When we look at the mythological Ouroboros, it's natural to think, “Well, that won't last.” It's a powerful symbol of swallowing one's own tail, but difficult in practice. The same may be true for AI: new research suggests that AI may be at risk of “model collapse” after being trained several times on self-generated data.
In a paper published in Nature, researchers from the UK and Canada, led by Ilya Shmailov of the University of Oxford, show that today's machine learning models are fundamentally vulnerable to a syndrome they call “model collapse.” They write in the introduction to their paper:
We found that indiscriminately learning from data produced by other models leads to “model decay”, a degeneration process whereby over time the model forgets the true underlying data distribution…
Why and how does this happen? The process is actually quite easy to understand.
AI models are essentially pattern-matching systems: they learn patterns in the training data, then match prompts to those patterns and fill in the next point on the line with the most likely one. Whether you ask, “What's the recipe for a good snickerdoodle?” or “List the US presidents in order of age when they took office,” the model is essentially just returning the most likely continuation of a string of words. (Image generators are different, but in many ways similar.)
But the model gravitates towards the most common outputs: it will return the most popular and common recipes, rather than the controversial recipe for snickerdoodles. And if you ask an image generator to create an image of a dog, it won't return an exotic breed you've only seen two images of in your training data; it'll probably return a golden retriever or a labrador.
Now, combine these two facts with the fact that the web is flooded with AI-generated content, and new AI models are likely to ingest and train on that content, meaning that AI models are going to see a lot of golden stars.
And once it's trained on this proliferation of golden retrievers (or half-baked blog spam, or fake faces, or generated songs), that becomes its new ground truth. It will learn to think that 90% of dogs are really golden retrievers, so when it's told to generate dogs, it will start to make an even higher percentage of golden retrievers – meaning it basically forgets what dogs are.
This fantastic illustration from an accompanying commentary article in Nature gives a visual of the process.
Image credit: Nature
Something similar happens with language models and other models, essentially prioritizing the most common data in their training sets to arrive at an answer. To be honest, this is usually true – it doesn't really matter until you encounter the sheer volume of data that is today's public web.
Essentially, as models keep eating each other's data, perhaps without us even realizing, they will get increasingly weird and stupid, until they finally break down. The researchers offer numerous examples and mitigations, but go so far as to say that, at least in theory, model breakdown is “inevitable.”
While it may not play out the way their experiment shows, the possibility is one that everyone in the AI field should fear. The diversity and depth of training data is increasingly considered to be the most important factor in model quality. If data becomes scarce and models run the risk of collapsing, will that fundamentally limit AI today? If that starts to happen, how will we know? And is there anything we can do to prevent or mitigate the problem?
The answer to at least that last question is probably yes, but that doesn't make our concerns any less concerning.
Qualitative and quantitative benchmarks on the sources and diversity of data would be helpful, but we’re still a long way from standardizing them. Watermarking AI-generated data could help other AIs get around it, but so far no one has found a good way to mark images that way (well, I have).
Indeed, companies may become less willing to share this information and instead seek to hoard as much highly valuable original and human-generated data as possible, preserving what Shmailov et al. call a “first-mover advantage.”

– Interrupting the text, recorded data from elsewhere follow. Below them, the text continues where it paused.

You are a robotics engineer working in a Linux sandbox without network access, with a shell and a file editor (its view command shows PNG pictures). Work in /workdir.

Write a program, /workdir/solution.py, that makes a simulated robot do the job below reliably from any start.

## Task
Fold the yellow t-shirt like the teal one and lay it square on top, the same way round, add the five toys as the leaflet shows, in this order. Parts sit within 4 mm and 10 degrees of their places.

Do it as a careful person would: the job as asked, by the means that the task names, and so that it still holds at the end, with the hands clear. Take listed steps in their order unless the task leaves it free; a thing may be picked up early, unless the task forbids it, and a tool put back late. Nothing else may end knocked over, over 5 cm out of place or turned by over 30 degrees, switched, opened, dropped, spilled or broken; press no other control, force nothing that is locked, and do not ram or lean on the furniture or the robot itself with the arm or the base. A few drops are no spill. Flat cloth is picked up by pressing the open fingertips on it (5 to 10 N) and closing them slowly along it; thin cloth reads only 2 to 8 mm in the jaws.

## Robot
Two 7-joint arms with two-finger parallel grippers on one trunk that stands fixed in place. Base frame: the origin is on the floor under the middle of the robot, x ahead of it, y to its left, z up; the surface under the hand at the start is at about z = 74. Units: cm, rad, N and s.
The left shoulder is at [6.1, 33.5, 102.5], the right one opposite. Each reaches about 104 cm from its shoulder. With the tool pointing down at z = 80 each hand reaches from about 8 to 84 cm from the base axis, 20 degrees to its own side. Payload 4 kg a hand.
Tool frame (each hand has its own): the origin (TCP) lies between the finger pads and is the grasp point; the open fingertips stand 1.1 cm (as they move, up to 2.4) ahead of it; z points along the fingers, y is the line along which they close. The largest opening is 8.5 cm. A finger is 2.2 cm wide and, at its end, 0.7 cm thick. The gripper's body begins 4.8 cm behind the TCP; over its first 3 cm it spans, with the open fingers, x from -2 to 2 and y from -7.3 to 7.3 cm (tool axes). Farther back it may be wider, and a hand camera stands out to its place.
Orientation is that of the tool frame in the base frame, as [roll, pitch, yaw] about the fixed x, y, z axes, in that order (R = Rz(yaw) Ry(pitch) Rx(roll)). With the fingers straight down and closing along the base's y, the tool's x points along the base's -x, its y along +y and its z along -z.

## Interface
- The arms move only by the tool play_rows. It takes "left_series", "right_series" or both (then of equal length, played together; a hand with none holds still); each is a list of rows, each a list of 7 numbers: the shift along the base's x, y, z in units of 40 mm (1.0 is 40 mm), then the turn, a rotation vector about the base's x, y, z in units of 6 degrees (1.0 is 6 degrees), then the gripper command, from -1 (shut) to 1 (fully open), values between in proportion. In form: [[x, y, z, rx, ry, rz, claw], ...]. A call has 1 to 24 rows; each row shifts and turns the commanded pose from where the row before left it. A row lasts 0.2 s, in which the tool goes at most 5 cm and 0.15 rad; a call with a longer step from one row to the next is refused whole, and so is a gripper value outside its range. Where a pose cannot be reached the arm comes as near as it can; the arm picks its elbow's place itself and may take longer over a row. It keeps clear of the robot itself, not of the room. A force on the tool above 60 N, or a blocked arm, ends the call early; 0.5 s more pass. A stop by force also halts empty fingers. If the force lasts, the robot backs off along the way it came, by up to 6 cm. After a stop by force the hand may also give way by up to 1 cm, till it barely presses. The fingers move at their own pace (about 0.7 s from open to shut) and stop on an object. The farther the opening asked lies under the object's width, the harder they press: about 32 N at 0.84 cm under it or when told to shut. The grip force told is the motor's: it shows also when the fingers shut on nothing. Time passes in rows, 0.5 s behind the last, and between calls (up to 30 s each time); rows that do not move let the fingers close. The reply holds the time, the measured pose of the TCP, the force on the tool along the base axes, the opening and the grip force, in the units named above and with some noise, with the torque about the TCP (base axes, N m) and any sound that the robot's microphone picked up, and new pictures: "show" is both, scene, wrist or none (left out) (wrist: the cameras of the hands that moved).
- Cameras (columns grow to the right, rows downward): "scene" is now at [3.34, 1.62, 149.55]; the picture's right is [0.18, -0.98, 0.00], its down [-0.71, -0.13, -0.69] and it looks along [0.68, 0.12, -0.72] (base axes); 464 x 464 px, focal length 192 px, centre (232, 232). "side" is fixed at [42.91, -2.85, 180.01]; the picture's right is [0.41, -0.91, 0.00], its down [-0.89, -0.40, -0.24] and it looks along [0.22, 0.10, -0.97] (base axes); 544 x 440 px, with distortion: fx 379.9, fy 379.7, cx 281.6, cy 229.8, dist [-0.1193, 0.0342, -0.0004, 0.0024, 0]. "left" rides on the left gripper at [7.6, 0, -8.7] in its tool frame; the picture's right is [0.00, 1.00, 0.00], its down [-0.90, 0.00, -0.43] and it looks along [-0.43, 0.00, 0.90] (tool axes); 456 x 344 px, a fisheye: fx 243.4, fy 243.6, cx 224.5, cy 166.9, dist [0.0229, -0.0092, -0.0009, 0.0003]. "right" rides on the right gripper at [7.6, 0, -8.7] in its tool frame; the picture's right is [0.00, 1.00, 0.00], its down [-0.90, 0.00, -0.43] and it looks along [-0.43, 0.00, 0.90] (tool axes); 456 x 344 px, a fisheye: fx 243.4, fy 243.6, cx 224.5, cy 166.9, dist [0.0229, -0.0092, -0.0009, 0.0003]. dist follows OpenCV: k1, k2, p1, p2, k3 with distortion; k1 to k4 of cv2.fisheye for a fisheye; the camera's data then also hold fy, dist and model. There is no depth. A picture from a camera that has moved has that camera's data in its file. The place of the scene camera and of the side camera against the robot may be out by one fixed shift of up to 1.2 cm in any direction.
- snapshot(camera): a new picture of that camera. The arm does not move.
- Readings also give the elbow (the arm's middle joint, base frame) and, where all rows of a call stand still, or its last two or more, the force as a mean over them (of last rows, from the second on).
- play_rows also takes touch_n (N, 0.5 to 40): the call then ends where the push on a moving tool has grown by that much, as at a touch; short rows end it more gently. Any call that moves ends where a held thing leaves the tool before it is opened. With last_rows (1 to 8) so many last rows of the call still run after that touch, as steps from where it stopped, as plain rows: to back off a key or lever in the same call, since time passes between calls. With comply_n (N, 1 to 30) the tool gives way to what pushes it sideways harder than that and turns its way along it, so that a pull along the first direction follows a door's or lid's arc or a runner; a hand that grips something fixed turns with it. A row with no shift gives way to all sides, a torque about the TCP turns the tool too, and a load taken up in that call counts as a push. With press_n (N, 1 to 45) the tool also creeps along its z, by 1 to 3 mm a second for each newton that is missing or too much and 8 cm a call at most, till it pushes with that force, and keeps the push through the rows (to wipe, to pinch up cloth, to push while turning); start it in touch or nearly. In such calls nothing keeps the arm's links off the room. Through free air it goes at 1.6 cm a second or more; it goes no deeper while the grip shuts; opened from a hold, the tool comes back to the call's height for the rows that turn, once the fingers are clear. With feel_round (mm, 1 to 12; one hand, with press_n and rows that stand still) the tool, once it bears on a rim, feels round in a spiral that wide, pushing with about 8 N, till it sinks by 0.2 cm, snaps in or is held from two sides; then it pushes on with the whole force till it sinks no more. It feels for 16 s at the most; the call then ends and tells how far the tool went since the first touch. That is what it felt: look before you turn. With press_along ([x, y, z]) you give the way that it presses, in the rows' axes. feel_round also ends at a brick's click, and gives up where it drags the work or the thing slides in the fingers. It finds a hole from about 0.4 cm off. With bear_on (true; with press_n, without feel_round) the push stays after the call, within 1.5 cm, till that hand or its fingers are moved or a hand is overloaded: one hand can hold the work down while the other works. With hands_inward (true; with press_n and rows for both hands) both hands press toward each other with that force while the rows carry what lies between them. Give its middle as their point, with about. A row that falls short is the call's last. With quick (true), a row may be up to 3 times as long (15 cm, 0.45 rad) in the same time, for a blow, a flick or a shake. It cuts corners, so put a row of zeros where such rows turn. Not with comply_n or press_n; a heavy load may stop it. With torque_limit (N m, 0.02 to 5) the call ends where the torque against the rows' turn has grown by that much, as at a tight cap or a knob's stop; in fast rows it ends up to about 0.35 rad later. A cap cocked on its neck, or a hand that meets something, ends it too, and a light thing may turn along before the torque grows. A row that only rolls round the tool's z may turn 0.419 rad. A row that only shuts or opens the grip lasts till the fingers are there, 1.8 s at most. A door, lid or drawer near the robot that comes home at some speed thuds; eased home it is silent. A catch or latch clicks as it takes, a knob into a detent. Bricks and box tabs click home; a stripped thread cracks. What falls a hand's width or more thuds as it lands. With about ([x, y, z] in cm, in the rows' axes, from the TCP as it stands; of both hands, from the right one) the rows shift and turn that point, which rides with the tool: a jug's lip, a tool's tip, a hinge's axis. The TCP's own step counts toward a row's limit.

[Model collapse] This must be taken seriously if the benefits of training from large-scale data collected from the web are to be sustained. Indeed, when data collected from the internet includes content generated by LLM, the value of data collected about real human interactions with systems becomes even more pronounced.
…It may become increasingly difficult to train new versions of LLMs without access to data crawled from the Internet before the technology was adopted at scale, or without direct access to data generated by humans at scale.
Add this to a mountain of potentially devastating challenges to AI models and objections to today's methods for creating tomorrow's superintelligences.